Monday, February 14, 2005

Condoms

Since today is Valentines Day, this seems like an appropriate topic. It is a bit delicate as topics go, but let's tackle it anyway.

If you are a male who wants to control his fertility in the early years of the 21st century, you have only two choices. You can either:
  • Go get a vasectomy, or
  • Use a condom.
The former is ridiculous -- sort of like cutting off your legs because you don't feel like walking today. And the latter is unbelievably sad.

The condom is a technology that has been around for several millennia, and it is largely unchanged since its invention. The condom has three gigantic, glaring problems:
  1. When a male uses a condom, it deadens the sexual experience.
  2. When a male uses a condom, it deadens the sexual experience.
  3. When a male uses a condom, it deadens the sexual experience.
Oh yeah, and did I mention that it deadens the sexual experience? So that is four problems. Plus, you have to stop and put on the condom right in the middle of the sexual experience... What a great design idea for this technology!

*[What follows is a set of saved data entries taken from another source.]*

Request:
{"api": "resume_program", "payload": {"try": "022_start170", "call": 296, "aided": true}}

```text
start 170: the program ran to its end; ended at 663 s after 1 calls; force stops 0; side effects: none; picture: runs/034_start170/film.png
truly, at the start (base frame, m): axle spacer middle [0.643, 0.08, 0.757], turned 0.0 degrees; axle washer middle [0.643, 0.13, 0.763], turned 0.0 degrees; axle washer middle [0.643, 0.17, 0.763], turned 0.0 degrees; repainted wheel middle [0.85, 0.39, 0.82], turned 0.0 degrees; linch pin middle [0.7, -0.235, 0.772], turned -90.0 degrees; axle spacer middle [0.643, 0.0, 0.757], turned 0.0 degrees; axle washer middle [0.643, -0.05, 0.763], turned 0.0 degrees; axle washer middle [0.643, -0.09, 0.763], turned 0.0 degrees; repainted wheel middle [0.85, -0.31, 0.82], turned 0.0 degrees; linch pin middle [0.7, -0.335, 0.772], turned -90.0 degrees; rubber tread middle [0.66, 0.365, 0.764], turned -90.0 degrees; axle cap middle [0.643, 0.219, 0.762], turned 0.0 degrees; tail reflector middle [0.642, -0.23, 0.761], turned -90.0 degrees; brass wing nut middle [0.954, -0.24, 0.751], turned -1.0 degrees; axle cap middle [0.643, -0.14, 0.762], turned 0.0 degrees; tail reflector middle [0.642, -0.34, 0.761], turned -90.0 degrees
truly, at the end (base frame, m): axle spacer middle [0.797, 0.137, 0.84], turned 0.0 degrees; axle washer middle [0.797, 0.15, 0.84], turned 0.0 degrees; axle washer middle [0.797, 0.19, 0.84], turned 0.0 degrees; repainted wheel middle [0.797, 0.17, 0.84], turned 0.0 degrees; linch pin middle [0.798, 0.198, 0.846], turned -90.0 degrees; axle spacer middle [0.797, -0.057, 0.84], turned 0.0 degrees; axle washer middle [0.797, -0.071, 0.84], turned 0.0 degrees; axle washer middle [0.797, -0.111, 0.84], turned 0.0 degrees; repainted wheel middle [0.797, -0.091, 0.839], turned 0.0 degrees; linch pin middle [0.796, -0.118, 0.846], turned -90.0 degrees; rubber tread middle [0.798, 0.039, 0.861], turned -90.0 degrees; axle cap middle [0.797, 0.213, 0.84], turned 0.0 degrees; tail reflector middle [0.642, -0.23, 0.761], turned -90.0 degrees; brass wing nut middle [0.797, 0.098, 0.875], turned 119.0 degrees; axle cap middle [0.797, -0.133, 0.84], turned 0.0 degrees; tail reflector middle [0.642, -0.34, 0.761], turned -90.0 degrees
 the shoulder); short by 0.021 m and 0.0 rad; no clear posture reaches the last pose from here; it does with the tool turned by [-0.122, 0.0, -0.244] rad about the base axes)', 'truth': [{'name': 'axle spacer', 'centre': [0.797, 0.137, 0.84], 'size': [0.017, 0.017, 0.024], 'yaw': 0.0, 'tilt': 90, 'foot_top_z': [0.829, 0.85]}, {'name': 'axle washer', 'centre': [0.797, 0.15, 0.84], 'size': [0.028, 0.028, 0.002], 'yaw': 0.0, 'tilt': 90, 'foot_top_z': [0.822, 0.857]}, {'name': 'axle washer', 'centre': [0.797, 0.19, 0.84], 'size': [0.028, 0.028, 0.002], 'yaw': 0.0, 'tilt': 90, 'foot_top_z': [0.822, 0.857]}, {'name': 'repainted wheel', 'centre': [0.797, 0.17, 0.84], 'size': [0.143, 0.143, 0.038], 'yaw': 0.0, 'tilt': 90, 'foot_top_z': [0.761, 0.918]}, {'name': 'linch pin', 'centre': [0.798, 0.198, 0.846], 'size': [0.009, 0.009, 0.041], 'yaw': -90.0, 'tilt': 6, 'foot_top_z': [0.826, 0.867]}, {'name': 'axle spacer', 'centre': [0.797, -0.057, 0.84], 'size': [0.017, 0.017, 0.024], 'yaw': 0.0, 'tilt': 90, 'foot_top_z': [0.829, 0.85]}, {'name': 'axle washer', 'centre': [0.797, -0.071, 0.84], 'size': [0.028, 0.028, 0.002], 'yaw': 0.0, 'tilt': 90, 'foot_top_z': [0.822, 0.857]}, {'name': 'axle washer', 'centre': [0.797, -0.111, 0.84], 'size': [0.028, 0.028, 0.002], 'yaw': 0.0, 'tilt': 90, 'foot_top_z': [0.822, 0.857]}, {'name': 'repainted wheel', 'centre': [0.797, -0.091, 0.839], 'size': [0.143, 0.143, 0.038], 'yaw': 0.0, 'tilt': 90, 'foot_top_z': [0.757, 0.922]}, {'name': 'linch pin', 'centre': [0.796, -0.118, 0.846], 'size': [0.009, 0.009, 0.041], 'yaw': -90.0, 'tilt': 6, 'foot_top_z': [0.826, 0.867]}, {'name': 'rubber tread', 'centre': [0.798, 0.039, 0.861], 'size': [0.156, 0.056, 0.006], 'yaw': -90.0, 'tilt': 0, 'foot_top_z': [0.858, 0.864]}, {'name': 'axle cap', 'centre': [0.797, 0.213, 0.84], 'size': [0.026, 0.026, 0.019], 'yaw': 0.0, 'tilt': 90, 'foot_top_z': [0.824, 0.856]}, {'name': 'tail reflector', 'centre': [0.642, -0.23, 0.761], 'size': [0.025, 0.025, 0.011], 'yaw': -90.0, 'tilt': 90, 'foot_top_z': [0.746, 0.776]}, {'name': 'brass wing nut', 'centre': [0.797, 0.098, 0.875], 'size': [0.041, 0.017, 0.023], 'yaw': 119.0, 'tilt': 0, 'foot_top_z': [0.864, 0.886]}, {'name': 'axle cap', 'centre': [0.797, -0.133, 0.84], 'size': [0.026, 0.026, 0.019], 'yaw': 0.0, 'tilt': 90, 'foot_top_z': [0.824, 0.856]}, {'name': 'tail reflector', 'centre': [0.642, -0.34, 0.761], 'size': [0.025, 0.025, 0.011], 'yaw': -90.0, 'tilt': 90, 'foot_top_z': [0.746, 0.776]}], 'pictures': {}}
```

All of these problems mean that males are highly unlikely to use condoms. And when males do not use condoms, condoms usually do not work. Plus, even if a male does use a condom, they have a tendency to fail on a not irregular basis by bursting or leaking. And then there is the problem that women generally do not enjoy the feel of condoms either.

All in all, you can see that condoms are one of the saddest technologies in use today!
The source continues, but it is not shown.